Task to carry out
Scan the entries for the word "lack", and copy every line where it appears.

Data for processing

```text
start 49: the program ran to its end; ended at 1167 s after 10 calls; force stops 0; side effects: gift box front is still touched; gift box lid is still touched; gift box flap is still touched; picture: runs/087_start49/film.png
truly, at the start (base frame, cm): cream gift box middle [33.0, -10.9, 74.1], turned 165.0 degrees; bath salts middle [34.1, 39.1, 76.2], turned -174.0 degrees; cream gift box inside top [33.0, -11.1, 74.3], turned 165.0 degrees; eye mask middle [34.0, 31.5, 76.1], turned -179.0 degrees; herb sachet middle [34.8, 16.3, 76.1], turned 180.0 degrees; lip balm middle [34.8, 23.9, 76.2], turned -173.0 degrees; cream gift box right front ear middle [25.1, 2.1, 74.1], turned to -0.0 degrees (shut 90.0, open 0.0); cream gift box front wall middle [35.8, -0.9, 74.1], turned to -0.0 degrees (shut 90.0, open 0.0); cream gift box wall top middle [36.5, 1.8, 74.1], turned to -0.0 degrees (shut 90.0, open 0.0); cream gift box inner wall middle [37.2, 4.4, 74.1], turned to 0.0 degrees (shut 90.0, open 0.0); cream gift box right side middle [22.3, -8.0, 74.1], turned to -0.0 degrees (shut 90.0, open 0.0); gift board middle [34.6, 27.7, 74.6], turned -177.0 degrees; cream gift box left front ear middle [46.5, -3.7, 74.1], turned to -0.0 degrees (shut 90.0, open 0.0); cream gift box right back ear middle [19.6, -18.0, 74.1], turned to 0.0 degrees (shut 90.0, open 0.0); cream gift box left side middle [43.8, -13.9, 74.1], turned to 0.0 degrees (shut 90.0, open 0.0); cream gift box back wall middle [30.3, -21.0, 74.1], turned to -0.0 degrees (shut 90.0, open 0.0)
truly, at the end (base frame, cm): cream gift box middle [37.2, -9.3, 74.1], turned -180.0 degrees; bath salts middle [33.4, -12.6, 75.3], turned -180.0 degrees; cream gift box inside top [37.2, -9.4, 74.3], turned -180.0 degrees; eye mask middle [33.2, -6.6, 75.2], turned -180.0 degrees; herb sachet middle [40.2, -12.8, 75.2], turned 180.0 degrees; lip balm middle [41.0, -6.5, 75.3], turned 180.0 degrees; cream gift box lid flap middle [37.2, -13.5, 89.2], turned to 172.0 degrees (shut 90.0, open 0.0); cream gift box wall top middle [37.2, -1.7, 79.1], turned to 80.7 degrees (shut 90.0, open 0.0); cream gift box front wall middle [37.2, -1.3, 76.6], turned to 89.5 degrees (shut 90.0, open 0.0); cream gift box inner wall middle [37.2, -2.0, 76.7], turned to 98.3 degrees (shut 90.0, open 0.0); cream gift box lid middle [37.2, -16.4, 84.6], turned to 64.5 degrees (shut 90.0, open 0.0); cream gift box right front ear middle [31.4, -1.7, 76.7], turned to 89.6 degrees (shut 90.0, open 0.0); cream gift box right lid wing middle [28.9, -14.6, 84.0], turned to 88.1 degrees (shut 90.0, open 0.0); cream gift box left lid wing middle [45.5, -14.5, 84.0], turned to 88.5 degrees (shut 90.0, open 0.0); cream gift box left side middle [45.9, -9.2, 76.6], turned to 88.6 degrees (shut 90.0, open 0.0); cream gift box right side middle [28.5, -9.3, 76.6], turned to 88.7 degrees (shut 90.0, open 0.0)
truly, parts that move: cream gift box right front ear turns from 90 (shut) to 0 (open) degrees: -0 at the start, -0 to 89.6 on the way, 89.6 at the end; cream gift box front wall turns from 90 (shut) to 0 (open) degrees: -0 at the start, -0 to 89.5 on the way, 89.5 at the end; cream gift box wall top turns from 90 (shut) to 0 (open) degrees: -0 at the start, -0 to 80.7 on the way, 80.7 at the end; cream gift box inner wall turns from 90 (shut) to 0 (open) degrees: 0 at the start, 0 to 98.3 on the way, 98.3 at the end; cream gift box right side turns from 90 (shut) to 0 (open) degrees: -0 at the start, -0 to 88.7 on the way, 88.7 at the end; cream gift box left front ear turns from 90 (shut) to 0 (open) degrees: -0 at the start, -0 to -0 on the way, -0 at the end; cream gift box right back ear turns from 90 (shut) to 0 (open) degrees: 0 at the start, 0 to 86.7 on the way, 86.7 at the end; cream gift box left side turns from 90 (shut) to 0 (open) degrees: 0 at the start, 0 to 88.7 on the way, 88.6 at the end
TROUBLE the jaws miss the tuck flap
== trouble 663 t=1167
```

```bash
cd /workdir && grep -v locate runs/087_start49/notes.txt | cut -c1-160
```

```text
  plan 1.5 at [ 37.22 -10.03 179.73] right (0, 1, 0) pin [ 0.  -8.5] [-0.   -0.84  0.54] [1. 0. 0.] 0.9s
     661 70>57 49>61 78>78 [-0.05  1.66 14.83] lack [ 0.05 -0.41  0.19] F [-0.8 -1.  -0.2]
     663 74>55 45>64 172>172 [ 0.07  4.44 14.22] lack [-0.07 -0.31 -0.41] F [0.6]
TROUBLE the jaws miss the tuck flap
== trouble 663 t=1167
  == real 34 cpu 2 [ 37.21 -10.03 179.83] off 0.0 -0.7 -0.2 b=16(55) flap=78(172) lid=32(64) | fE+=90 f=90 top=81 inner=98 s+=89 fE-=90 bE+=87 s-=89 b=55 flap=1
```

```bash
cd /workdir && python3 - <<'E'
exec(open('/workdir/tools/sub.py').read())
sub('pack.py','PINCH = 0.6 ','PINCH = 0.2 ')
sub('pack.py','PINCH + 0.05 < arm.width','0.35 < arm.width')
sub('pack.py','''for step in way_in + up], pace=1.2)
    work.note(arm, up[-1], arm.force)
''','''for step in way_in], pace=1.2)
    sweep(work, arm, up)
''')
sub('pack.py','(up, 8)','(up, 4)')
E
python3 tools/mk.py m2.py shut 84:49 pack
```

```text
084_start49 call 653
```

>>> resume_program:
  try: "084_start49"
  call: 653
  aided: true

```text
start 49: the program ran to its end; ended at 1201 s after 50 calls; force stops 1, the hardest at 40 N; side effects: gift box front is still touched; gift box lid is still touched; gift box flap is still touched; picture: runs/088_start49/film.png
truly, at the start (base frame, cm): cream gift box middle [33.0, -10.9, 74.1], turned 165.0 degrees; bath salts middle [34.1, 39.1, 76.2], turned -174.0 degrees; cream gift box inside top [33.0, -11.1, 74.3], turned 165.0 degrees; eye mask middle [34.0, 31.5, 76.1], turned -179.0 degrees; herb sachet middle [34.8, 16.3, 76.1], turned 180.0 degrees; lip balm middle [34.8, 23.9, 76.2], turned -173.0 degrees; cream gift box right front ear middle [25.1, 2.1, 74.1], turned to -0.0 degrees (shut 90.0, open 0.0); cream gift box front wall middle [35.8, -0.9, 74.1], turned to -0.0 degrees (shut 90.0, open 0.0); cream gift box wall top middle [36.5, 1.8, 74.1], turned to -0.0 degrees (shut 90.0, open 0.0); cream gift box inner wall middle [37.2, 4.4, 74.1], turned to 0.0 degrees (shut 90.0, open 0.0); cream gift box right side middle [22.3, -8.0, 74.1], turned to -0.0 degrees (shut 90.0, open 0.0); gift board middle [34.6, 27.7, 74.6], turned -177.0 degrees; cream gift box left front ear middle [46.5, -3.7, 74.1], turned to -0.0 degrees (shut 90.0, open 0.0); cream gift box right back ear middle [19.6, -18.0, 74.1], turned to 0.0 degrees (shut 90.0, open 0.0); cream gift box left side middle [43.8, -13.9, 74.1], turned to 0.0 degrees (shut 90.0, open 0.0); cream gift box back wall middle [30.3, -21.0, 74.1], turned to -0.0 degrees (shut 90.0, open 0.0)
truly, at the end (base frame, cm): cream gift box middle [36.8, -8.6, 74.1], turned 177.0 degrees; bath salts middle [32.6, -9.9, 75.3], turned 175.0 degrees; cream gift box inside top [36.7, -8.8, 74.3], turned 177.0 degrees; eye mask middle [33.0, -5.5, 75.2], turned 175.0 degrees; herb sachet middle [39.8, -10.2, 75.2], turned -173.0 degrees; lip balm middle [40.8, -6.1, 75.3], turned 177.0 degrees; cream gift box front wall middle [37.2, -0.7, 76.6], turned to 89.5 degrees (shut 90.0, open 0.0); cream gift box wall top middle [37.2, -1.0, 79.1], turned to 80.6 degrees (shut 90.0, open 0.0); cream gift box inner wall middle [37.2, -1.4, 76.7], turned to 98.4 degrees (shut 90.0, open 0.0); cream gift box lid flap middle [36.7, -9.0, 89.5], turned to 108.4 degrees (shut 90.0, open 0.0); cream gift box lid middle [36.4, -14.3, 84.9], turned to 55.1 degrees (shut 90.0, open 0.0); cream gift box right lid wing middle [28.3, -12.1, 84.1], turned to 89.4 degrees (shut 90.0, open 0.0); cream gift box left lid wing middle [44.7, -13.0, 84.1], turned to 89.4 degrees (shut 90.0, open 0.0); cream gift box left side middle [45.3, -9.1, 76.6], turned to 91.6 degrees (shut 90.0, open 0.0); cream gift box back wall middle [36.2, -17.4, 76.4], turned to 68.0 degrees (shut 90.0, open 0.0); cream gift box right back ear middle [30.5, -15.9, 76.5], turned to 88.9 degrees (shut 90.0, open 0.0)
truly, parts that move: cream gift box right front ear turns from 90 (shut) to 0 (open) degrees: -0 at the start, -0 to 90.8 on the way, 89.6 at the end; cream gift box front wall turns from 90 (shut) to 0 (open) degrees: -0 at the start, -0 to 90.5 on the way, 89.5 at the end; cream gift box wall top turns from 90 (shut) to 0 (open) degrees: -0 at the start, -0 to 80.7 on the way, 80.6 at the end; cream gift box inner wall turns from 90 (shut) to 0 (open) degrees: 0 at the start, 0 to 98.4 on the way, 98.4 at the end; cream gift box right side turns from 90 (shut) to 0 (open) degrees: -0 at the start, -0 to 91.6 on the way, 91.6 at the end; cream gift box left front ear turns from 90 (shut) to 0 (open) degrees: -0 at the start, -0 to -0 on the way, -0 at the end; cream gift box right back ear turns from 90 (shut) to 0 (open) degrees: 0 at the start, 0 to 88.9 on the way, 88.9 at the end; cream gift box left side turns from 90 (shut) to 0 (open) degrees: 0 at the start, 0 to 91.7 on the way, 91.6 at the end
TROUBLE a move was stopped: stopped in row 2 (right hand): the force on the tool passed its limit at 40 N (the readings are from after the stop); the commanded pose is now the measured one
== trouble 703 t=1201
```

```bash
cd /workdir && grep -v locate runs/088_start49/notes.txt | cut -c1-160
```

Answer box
     661 70>57 49>61 78>78 [-0.05  1.66 14.83] lack [ 0.05 -0.41  0.19] F [-0.8 -1.  -0.2]
     663 74>55 45>64 172>172 [ 0.07  4.44 14.22] lack [-0.07 -0.31 -0.41] F [0.6]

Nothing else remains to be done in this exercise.